Scaling in a Kubernetes Federation can be configured to respect, or effectively ignore cluster boundaries. Federated HPAs — Horizontal Pod Autoscalers — can be used to ensure that workloads in a federation-wide deployment are spun up, automatically, where required, and moved around to meet local load demands and configured policy objectives. This enables many kinds of automated and deliberate optimization long viewed as essential to a fully realized hybrid cloud model, including:
Automated inter-provider scaling and/or cost- (or performance-)optimized workload placement: For example, moving commodity workloads preferentially to reside on replicas on the public cloud host that currently has the most free reserve capacity, hence the lowest available costs; or placing workloads optimally for fastest response time/lowest latency to users.
“Bursting,” or automated scaling on demand: Often demonstrated in proofs-of-concept, but seldom in practical, generalized ways, Kubernetes Federation enables the use of public cloud resources (effectively limitless) to complement (always limited) private cloud capacity. Rather than tolerating the degradation of application availability under transient high load, apps can be configured to burst, via HPAs, from private cloud to public cloud; scaling out when demand is high, then scaling back when it tapers off.

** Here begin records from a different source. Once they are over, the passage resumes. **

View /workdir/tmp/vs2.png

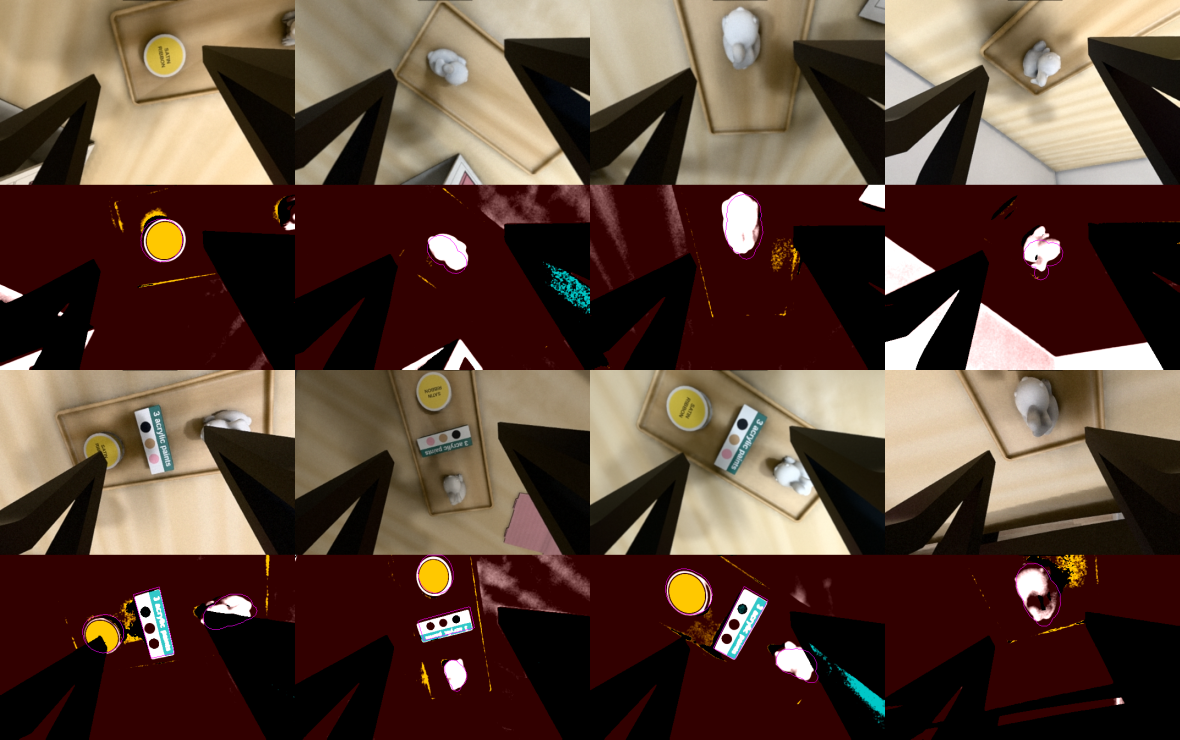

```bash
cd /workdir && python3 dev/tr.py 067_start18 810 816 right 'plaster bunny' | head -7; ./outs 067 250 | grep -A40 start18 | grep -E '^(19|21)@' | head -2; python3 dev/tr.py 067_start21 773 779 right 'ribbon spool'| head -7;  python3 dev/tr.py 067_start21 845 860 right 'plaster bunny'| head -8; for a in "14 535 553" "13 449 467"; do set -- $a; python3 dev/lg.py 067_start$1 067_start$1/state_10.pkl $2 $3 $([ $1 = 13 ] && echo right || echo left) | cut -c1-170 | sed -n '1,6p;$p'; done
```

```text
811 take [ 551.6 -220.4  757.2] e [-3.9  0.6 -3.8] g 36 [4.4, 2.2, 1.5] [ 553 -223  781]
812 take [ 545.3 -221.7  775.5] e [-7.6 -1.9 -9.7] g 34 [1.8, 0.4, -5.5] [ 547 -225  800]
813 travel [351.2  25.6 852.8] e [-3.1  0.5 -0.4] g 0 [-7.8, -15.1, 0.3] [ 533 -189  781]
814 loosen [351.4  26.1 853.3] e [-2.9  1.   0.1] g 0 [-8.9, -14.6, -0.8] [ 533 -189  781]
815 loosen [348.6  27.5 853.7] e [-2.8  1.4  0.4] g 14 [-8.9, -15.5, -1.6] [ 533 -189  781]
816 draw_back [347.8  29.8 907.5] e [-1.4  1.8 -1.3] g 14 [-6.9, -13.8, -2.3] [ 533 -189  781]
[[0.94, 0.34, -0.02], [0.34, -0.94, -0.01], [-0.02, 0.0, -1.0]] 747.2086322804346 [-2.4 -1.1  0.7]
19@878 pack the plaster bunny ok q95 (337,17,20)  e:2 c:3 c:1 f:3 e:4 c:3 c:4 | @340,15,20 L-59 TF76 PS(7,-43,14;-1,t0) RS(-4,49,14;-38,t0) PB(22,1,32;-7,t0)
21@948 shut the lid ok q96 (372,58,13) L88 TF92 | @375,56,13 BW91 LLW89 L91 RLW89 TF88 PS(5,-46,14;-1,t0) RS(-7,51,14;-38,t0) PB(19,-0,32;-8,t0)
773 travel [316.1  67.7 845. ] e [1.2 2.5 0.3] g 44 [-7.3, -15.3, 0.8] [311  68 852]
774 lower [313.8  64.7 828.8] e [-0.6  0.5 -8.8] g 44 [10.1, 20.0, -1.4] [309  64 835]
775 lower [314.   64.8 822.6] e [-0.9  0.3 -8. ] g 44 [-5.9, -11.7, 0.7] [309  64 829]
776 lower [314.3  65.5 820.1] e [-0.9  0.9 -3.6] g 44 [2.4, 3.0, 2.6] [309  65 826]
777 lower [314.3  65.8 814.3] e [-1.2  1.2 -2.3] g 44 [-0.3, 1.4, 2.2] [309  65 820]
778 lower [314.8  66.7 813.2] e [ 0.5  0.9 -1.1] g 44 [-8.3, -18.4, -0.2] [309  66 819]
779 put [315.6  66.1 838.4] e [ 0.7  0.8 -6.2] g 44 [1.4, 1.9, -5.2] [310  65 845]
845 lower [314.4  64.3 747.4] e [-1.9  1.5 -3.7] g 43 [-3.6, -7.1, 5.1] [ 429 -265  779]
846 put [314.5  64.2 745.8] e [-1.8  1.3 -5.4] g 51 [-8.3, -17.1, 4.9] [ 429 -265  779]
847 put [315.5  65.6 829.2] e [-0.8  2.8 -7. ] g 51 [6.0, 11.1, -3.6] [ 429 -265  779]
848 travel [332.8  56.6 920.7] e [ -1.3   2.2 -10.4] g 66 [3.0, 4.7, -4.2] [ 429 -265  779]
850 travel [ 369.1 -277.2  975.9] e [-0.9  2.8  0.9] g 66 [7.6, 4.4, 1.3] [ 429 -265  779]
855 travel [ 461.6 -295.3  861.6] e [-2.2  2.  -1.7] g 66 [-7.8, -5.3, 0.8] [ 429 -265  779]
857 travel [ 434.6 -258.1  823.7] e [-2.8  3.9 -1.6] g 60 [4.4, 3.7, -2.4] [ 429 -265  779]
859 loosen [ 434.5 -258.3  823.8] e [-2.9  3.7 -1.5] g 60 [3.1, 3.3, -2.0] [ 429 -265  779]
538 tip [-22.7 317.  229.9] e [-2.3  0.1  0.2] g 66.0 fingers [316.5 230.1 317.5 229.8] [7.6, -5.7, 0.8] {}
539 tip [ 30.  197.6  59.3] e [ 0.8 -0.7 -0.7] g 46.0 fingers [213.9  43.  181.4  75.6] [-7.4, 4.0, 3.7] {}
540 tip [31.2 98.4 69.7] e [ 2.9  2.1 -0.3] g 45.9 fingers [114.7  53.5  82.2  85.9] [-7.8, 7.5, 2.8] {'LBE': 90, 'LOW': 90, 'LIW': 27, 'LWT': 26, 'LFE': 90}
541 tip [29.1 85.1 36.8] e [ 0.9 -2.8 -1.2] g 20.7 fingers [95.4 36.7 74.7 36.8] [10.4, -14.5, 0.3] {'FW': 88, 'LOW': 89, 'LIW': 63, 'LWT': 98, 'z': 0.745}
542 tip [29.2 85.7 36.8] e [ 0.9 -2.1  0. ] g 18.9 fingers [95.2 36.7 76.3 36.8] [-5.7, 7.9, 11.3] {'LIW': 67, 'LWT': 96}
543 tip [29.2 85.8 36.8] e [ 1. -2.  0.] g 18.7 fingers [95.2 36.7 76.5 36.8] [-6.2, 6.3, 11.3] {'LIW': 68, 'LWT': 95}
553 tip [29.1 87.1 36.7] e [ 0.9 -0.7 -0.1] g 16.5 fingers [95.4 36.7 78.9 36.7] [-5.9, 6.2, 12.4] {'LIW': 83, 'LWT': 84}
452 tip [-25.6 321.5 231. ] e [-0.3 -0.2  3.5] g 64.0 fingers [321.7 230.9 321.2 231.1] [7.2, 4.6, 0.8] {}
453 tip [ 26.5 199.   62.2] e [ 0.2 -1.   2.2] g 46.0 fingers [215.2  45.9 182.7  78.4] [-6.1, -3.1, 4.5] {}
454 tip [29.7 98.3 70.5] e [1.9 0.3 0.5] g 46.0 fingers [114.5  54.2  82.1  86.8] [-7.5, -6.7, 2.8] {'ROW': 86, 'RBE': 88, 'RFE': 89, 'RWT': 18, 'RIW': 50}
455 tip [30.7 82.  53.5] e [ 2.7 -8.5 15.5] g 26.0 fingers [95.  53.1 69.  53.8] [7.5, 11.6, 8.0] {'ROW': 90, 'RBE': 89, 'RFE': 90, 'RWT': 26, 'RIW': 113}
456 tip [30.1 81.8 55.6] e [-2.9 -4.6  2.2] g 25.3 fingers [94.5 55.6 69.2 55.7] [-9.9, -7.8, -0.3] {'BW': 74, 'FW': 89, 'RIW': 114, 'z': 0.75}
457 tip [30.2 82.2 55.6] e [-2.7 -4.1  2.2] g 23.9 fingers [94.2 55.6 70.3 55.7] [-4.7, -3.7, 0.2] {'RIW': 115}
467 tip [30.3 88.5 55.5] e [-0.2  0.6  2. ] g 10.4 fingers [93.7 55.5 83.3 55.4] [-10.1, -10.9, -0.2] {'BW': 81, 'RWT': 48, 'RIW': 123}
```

High availability, made simpler: Federation offers a simple means for achieving arbitrarily high levels of reliability that “just works”: You can distribute an application’s workloads from private to public cloud; across multiple clusters in a single public cloud region; geographically-separate regions managed by a single provider; or across multiple public cloud providers’ resources; eliminating the risk of downtime due to infrastructure problems, local internet and provider backbone issues, and even regional disasters.
Hybrid Cloud’s Promise: Finally Delivered?
With the addition of Federation, Kubernetes — itself the new top of the modern enterprise cloud stack — is (at long last!) very close to delivering the full scope of benefits long promised by hybrid cloud strategy: agility, high levels of functional automation in operations, numerous avenues for cost optimization, and practical access both to commodified public cloud resources and to more secure (and, depending on the scale of use, often more cost-efficient) private cloud capacity.